Imagine we have a function called fetchUser() that returns a Promise.

const userPromise = fetchUser('alice'); 

userPromise
    .then((user) => {
        // This runs only if the promise is Fulfilled
        console.log("Got the user:", user.name);
    })
    .catch((error) => {
        // This runs only if the promise is Rejected
        console.error("Something went wrong:", error);
    });

Notice the readability improvement instantly. We ask for the user. Then, we log the user. Catch any errors. It reads like standard English.

The Magic of Promise Chaining

The true power of Promises isn't just a slightly cleaner syntax for a single task. The real magic is how they handle sequences of tasks.

Every time you call .then() on a Promise, it returns a brand new Promise.

This completely solves the nested callback problem. Instead of indenting our code further and further to the right, we can chain our asynchronous actions flatly, moving downward.

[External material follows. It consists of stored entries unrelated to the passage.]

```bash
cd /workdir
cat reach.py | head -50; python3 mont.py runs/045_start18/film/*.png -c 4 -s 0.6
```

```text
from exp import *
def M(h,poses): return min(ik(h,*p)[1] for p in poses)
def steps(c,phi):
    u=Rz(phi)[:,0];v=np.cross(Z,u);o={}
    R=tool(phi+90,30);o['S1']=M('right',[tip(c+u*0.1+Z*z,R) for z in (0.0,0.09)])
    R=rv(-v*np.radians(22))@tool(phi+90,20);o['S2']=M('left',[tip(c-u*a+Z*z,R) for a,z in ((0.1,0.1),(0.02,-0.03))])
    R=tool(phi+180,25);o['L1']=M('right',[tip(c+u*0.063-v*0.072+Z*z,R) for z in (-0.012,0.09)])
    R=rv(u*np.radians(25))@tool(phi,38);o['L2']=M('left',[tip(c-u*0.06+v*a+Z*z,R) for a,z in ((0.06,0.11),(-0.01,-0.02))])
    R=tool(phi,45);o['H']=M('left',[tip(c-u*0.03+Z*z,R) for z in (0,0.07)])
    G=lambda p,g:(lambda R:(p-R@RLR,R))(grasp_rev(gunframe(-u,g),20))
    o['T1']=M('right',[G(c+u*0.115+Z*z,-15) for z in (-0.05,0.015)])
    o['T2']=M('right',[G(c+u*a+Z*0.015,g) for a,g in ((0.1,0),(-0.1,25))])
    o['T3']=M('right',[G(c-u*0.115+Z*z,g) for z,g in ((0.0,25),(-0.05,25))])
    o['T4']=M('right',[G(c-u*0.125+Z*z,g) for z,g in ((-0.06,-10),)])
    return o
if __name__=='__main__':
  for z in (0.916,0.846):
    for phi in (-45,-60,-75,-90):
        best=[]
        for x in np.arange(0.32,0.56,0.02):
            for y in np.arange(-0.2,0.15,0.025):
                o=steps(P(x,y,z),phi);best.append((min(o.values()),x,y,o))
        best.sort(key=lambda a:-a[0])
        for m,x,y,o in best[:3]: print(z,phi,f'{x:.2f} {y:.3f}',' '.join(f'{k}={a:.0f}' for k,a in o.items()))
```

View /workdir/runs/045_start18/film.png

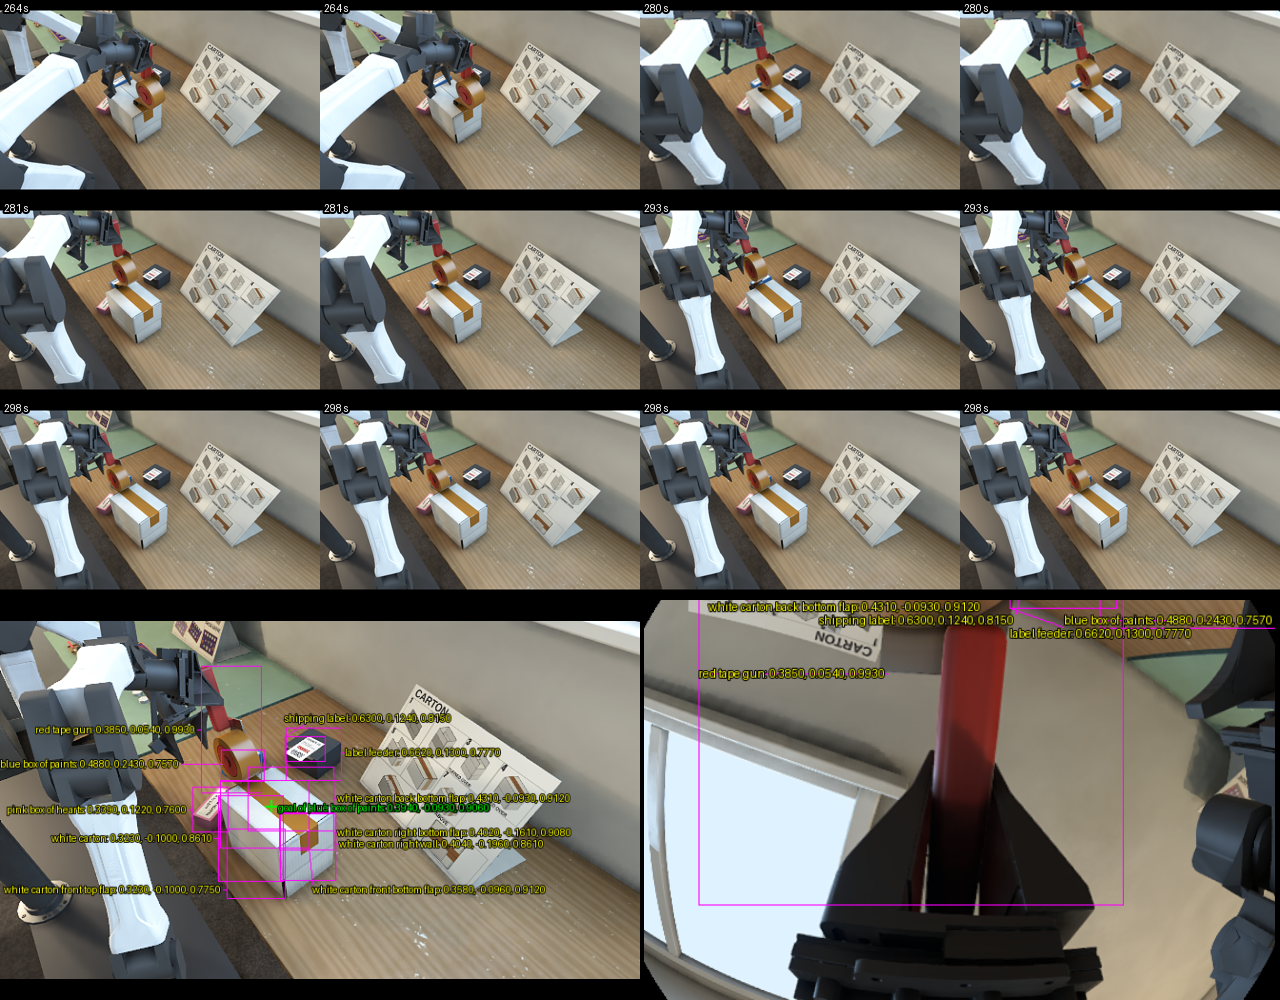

Let's rewrite our messy callback example from the beginning of this post, assuming our functions now return Promises instead of taking callbacks:

getUser('alice')
    .then((user) => {
        // Return a new Promise for the next step
        return getPosts(user.id);
    })
    .then((posts) => {
        // Return another Promise
        return getComments(posts[0].id);
    })
    .then((comments) => {
        console.log("Finally got the comments:", comments);
    })
    .catch((error) => {
        // A single catch handles errors from ANY of the promises above!
        console.error("The chain failed somewhere:", error);
    });

Diagram Idea: Callback vs Promise Comparison

Callbacks:                      Promises:
Task 1                          Task 1
  ↳ Task 2                      ↓
      ↳ Task 3                  Task 2
          ↳ Task 4              ↓
                                Task 3

This is a massive architectural shift.

  1. Vertical growth: The code reads top-to-bottom, mimicking how our brains process logical steps.

  2. Centralized error handling: We no longer need if (error) checks at every step. If getUser fails, JavaScript skips all the .then() blocks and drops straight down to the .catch(). If getPosts fails, same thing. One error handler protects the entire chain.

The Takeaway

Promises didn't change what JavaScript was doing under the hood. The browser is still using the event loop and handling tasks in the background.

What Promises changed was the developer experience. By wrapping an asynchronous operation inside a reliable, predictable object, JavaScript gave us a way to reason about time-delayed data as if it were synchronous.

If you understand how to chain .then() and .catch(), you understand the foundation of modern asynchronous JavaScript. And even better, you are perfectly positioned to understand async/await—the syntactic sugar that makes Promises even easier to read. But that is a post for another day.